По меткому определению Стивена Кинга, «Сумерки» – это книга, в которой найдена «удачная и безопасная комбинация любви и секса, описания которых годятся для девочек, еще не знакомых ни с чувствами, ни с чувственностью». Под «хорроры» она попадает чисто номинально, поскольку является проекцией не столько страхов, сколько мечтаний юных дев о том, как вдруг взгляд прекрасного принца выхватит ее из толпы, заметив в ней что-то… что именно, не уточняется, иначе читательнице средней казистости сложно будет отождествиться с таким персонажем. Язык не поворачивается назвать Беллу героиней, поскольку она ничего не совершает сама, все совершается с ней или над ней.
То, что герой-любовник по совместительству еще и вампир, – лишь добавляет грезам пространства: можно помечтать о том, как он сможет оттолкнуть мчащийся автомобиль голыми руками, и о том, что с ним ты никогда не постареешь.
Подростковый страх перед взрослением – еще одна струнка, на которой успешно играют «Сумерки». Ну и конечно, непреходящая женская фантазия про то, что хорошая девочка может перевоспитать плохого мальчика.
Э. Л. Джеймс с ее «50 оттенками» – прямая наследница Стефани Майерс, да, собственно, и «книга» сама начиналась, как БДСМ-фанфик «Сумерек». Сюжет остался, по сути, тем же: есть девица без особых достоинств, на которую внезапно сваливается красивый, сильный, таинственный, влекомый к ней непонятно чем, но зато очень сильно. Всю вампирскую атрибутику – клыки и прочее – отбрасываем, от вампира в Грэе осталось лишь подчинение своему контролю и приглашение в мир пугающей сексуальности. Только, в отличие от викторианского вампира, проводника в мир орального секса, в котором на данный момент ничего пугающего не осталось, Грэй вводит главное бездействующее лицо книги в мир БДСМ.

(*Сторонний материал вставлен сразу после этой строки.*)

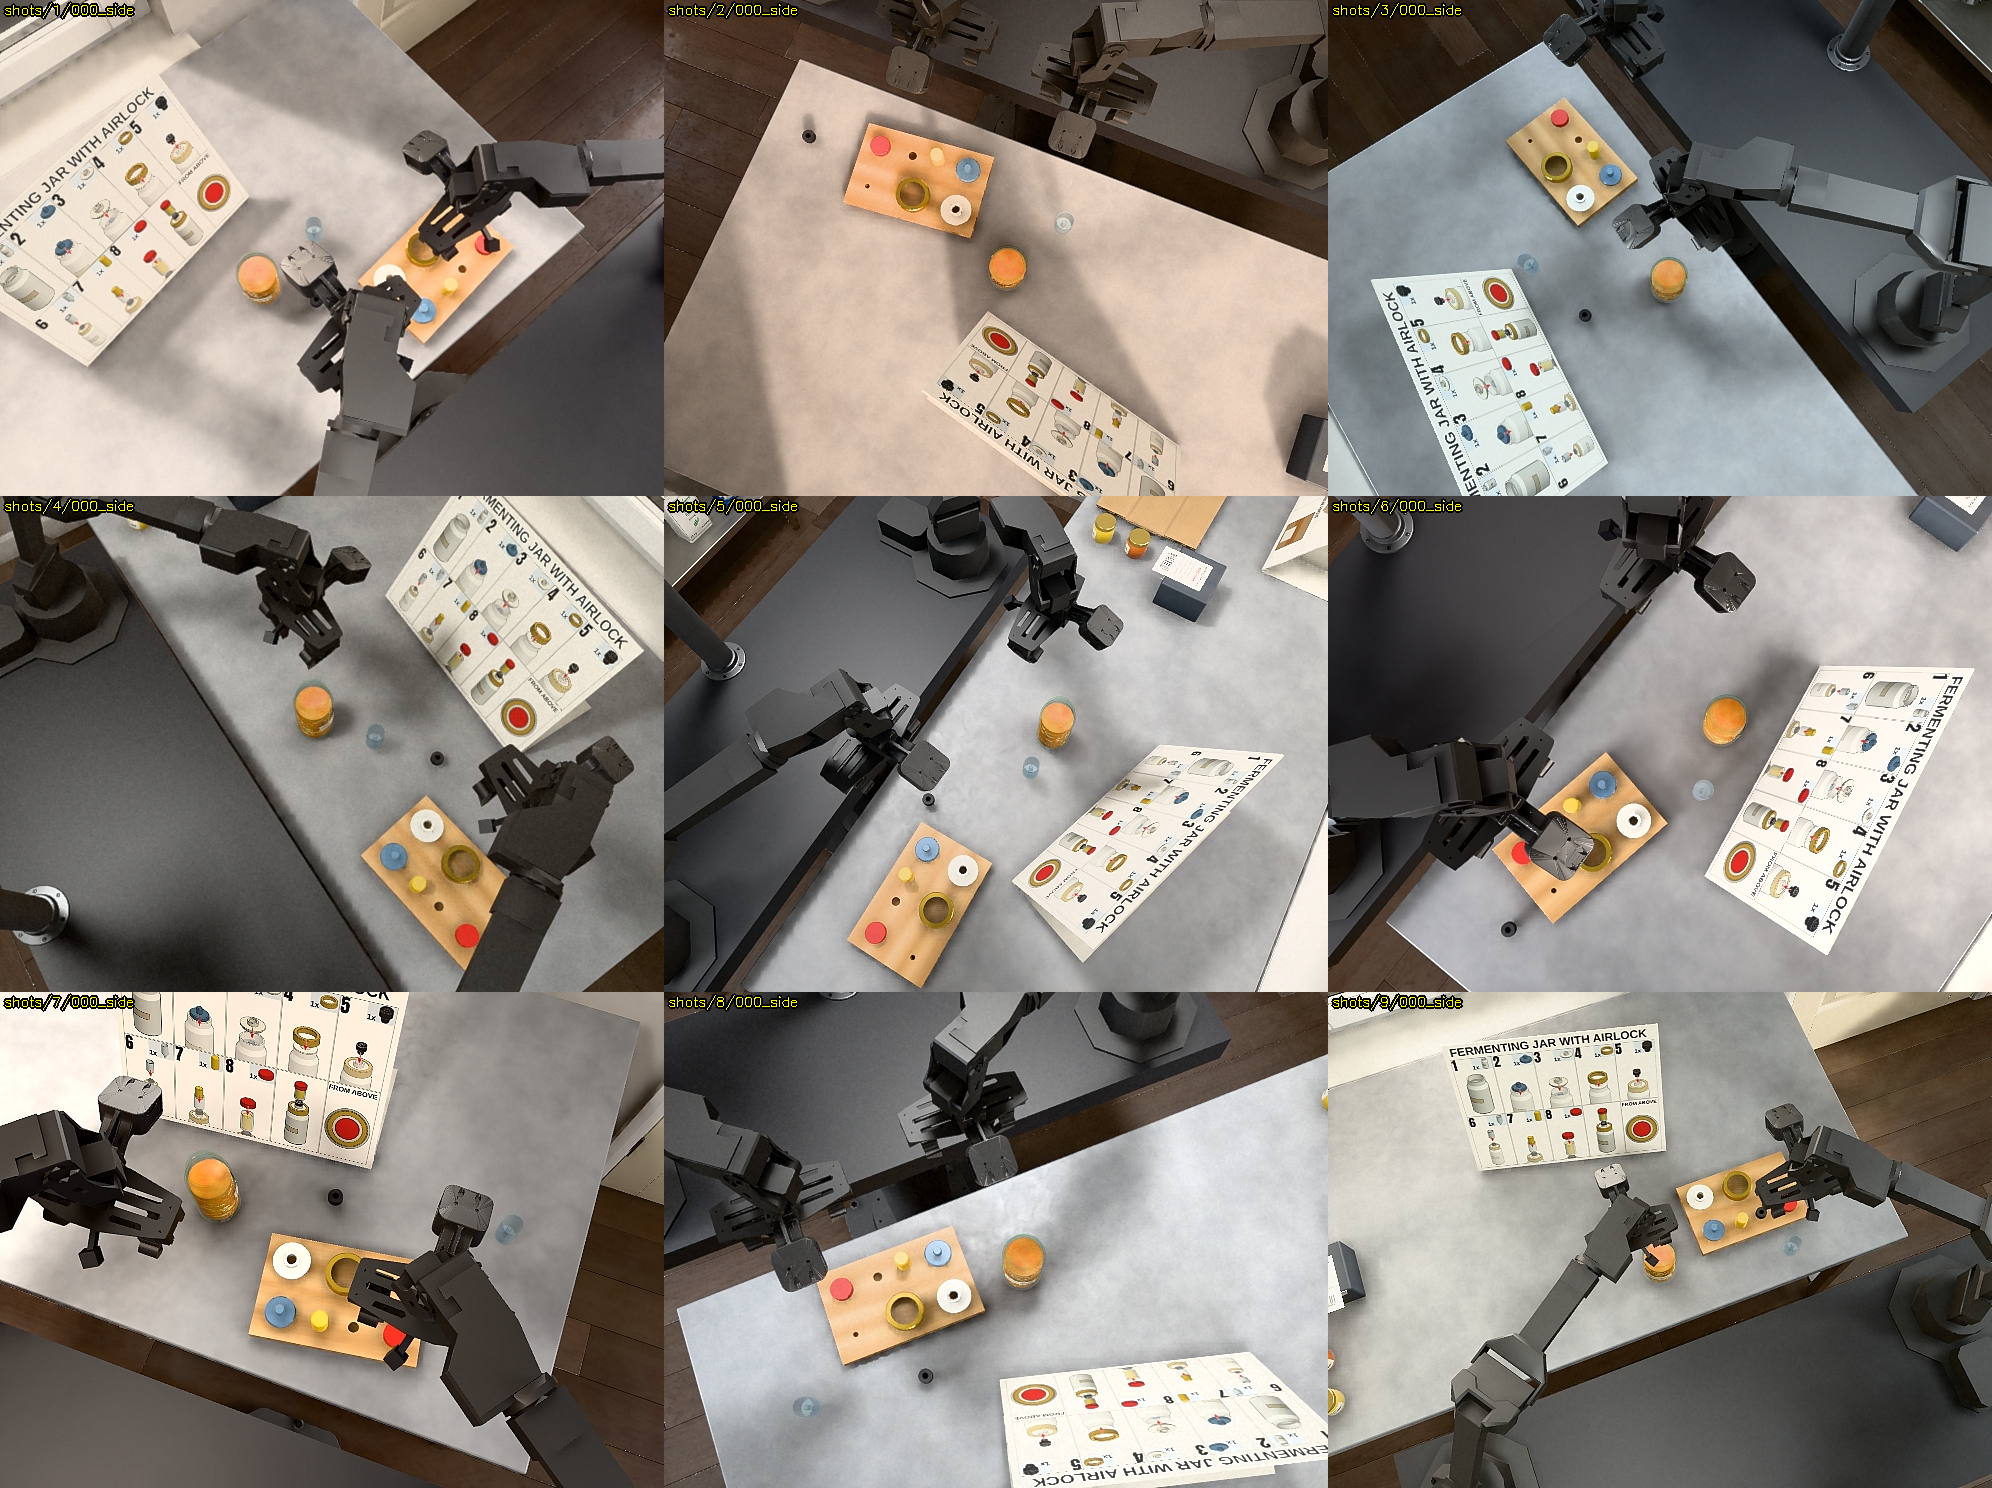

Как мы видим, архетип расслоился: вампирская пугающая сексуальность перекочевала в романы для тех, кого сексуальность все еще пугает, вампирская бутафория (клыки, осиновые колы, святая вода) – в забойные месива, такие как произведения Блэйда, Ван Хельсинга или Пастыря, а должность носителя внешнего зла постепенно отошла к Маньяку.